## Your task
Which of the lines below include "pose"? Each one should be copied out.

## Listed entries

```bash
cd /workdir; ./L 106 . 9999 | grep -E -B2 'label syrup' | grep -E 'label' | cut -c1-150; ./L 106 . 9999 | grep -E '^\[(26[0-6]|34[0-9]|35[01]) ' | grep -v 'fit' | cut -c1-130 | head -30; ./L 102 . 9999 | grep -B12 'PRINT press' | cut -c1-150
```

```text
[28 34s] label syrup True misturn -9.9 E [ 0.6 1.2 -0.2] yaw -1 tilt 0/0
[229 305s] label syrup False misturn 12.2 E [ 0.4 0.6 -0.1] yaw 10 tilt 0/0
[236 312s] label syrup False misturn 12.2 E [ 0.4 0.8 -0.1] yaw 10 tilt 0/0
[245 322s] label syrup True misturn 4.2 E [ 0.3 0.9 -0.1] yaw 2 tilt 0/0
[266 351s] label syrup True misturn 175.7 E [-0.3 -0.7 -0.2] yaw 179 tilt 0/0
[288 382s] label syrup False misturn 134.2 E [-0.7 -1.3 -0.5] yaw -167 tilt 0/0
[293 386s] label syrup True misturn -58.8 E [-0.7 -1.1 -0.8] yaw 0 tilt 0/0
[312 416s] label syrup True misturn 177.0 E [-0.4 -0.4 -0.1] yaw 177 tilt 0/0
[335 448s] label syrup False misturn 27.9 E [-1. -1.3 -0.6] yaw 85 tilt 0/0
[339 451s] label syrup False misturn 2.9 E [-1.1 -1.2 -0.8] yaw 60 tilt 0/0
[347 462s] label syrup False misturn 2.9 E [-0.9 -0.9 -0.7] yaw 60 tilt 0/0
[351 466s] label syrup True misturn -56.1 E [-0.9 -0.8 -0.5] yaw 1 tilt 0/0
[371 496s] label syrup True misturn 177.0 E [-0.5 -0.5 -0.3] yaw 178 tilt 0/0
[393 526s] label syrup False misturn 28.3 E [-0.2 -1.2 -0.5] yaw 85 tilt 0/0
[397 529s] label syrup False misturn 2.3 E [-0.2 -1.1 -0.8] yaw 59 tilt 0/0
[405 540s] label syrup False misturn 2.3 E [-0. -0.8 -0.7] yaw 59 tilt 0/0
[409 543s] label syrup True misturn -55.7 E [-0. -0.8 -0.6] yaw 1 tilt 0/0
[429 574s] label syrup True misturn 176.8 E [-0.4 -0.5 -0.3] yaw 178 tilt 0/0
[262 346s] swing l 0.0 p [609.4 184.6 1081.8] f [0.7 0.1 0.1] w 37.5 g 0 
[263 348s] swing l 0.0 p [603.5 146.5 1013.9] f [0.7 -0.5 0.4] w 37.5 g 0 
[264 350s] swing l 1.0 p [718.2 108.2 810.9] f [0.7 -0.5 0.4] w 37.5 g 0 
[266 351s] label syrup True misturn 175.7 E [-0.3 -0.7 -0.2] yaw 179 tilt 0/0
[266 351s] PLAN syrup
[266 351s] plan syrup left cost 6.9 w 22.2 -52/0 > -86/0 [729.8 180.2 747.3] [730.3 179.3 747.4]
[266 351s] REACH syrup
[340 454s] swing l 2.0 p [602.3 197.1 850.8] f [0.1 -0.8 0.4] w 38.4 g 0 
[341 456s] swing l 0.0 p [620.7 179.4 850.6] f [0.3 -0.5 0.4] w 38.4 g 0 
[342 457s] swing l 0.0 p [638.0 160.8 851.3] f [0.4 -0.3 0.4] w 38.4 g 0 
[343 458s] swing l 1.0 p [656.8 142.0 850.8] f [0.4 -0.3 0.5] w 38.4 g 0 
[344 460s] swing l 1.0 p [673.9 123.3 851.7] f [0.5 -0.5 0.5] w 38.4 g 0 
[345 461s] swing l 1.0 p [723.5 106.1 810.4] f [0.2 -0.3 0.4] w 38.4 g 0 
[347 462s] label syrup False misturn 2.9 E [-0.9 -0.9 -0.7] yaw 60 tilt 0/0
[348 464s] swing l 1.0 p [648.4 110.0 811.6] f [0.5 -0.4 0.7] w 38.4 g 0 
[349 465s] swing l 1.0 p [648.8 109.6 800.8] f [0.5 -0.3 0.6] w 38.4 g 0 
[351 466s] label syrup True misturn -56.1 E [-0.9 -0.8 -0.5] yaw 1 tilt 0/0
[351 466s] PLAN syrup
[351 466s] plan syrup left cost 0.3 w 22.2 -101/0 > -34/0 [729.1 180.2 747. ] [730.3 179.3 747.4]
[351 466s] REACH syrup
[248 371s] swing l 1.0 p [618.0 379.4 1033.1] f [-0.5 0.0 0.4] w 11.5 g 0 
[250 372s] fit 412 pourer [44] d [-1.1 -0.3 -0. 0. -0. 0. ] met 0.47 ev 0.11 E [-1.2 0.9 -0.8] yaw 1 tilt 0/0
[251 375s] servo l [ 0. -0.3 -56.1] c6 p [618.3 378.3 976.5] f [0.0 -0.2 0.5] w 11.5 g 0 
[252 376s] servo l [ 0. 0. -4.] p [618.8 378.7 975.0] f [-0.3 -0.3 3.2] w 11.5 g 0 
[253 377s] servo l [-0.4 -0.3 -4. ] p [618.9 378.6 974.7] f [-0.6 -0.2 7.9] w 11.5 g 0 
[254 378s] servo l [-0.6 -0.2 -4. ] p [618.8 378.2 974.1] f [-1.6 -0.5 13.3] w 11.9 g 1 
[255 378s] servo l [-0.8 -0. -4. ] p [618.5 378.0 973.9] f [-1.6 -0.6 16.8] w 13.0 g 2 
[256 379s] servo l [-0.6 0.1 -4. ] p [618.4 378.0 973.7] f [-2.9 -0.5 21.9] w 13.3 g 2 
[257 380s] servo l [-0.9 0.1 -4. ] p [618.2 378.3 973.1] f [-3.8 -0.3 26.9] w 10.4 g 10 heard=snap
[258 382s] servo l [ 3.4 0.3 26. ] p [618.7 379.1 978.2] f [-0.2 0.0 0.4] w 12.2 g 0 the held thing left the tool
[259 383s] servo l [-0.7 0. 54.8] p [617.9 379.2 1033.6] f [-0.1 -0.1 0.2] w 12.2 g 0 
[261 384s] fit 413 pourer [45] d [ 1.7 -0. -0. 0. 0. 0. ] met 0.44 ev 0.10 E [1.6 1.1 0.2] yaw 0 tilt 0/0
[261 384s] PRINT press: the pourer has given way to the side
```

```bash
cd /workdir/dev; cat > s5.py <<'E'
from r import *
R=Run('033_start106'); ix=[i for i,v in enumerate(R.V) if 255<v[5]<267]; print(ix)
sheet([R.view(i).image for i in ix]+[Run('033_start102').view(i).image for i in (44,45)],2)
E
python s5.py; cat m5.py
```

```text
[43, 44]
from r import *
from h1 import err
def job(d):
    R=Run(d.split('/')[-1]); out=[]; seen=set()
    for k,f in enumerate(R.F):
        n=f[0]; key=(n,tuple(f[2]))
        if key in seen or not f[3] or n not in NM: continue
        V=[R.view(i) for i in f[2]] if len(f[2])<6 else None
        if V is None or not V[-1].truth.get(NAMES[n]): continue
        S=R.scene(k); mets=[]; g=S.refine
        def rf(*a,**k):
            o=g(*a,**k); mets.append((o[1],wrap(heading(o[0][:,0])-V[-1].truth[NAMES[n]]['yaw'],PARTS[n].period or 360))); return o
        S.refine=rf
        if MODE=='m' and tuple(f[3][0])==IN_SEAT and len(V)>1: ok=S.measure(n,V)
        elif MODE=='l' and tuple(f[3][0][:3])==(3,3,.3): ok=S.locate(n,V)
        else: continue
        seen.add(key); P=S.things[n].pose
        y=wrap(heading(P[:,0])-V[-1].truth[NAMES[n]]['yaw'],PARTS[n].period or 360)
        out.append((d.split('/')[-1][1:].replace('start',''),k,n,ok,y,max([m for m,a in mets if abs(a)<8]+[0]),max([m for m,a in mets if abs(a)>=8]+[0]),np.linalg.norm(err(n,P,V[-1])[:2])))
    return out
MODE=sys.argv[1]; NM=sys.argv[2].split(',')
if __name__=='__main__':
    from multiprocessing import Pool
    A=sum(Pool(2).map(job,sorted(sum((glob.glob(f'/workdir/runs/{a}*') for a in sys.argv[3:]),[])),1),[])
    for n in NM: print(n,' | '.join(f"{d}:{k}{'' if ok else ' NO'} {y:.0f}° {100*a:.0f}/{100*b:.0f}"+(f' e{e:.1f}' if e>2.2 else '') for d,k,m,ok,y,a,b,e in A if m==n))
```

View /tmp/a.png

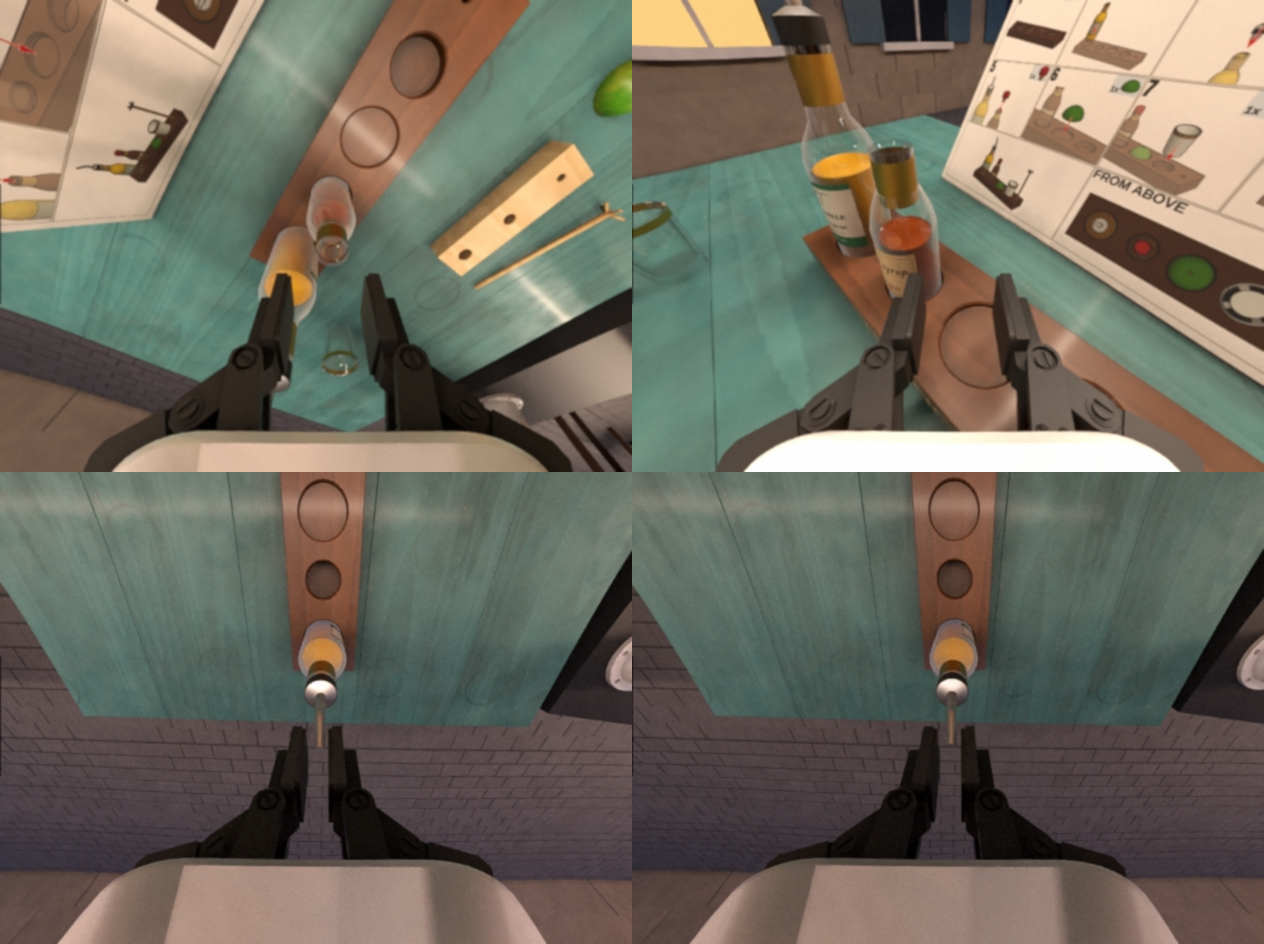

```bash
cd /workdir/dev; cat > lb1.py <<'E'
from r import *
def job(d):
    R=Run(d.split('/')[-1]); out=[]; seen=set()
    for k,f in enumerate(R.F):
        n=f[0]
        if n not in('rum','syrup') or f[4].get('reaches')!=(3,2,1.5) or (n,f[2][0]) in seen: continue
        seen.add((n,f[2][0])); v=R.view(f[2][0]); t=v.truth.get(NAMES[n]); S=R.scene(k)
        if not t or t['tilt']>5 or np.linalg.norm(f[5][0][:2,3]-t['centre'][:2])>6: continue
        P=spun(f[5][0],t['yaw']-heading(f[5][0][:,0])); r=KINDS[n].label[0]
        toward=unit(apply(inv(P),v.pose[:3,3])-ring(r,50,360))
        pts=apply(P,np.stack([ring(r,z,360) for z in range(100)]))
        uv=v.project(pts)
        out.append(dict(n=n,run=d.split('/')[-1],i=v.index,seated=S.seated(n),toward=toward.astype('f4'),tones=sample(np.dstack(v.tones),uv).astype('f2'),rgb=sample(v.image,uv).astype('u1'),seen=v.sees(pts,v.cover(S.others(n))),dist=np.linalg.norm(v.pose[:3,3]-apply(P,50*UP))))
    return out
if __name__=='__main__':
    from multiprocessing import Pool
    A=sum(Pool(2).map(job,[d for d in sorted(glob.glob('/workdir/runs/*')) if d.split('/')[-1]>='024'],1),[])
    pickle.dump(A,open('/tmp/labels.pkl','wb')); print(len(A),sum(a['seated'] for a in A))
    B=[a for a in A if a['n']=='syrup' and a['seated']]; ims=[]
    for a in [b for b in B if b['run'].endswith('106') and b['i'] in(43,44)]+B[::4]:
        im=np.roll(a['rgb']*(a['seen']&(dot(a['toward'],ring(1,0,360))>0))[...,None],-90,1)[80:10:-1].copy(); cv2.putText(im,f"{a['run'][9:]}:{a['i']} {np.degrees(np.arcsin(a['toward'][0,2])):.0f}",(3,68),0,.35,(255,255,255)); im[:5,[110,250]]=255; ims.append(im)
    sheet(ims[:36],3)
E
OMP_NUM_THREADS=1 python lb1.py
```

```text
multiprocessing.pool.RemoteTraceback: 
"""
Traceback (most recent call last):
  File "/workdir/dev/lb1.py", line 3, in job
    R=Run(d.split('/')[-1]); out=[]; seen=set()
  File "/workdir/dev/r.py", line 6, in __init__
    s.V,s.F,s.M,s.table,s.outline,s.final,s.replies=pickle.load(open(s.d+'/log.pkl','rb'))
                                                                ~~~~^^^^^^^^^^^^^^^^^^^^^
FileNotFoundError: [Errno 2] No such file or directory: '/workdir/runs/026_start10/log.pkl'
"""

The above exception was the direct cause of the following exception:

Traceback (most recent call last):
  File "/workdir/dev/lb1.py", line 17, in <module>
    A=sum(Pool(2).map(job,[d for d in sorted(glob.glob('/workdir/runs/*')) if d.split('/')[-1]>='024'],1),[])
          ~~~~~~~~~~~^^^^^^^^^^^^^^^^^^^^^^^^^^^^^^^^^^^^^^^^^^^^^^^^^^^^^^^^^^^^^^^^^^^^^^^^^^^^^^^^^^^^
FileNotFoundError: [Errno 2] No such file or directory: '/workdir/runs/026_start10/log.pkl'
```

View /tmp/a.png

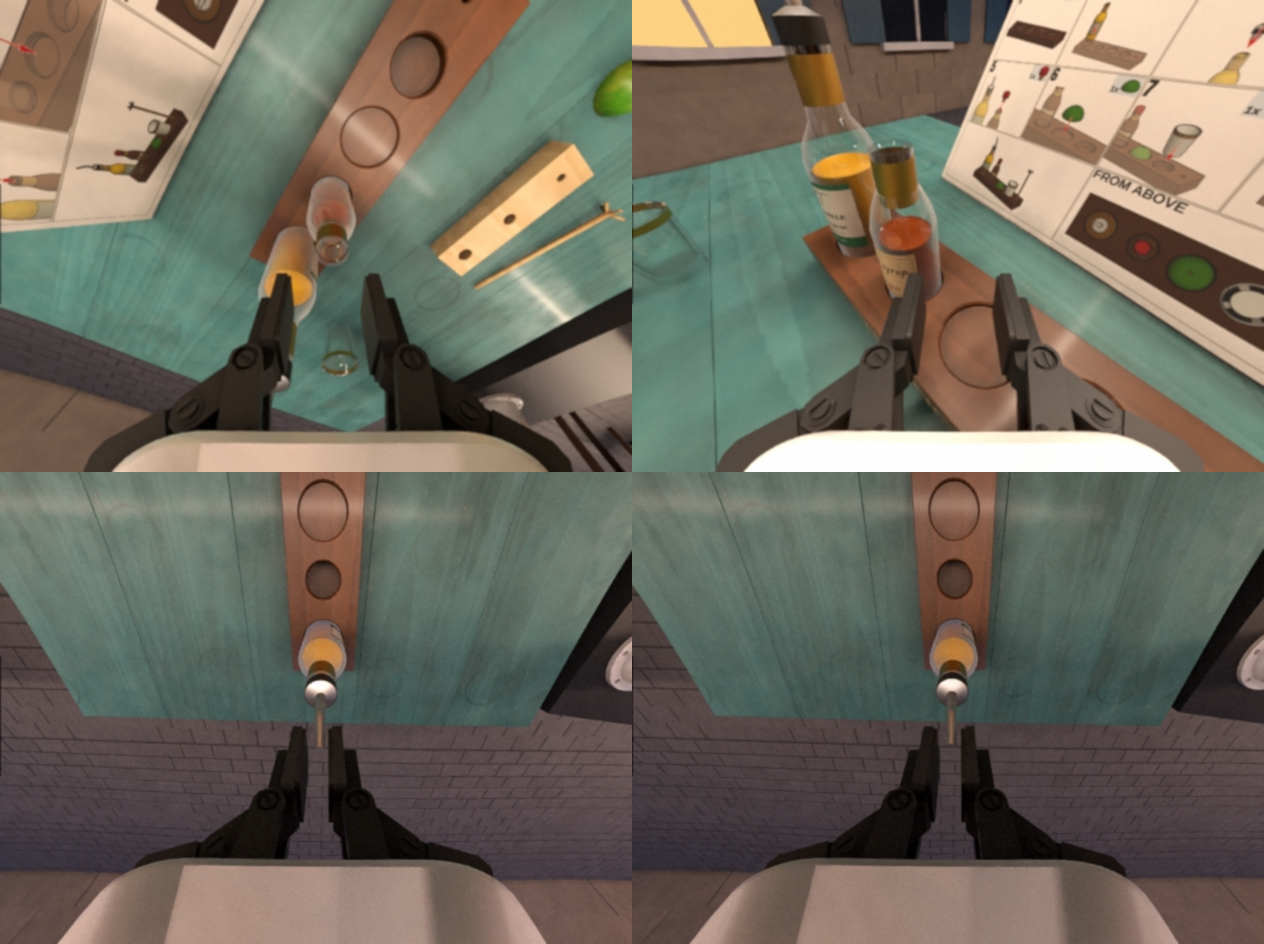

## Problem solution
        seen.add(key); P=S.things[n].pose
        toward=unit(apply(inv(P),v.pose[:3,3])-ring(r,50,360))
        out.append(dict(n=n,run=d.split('/')[-1],i=v.index,seated=S.seated(n),toward=toward.astype('f4'),tones=sample(np.dstack(v.tones),uv).astype('f2'),rgb=sample(v.image,uv).astype('u1'),seen=v.sees(pts,v.cover(S.others(n))),dist=np.linalg.norm(v.pose[:3,3]-apply(P,50*UP))))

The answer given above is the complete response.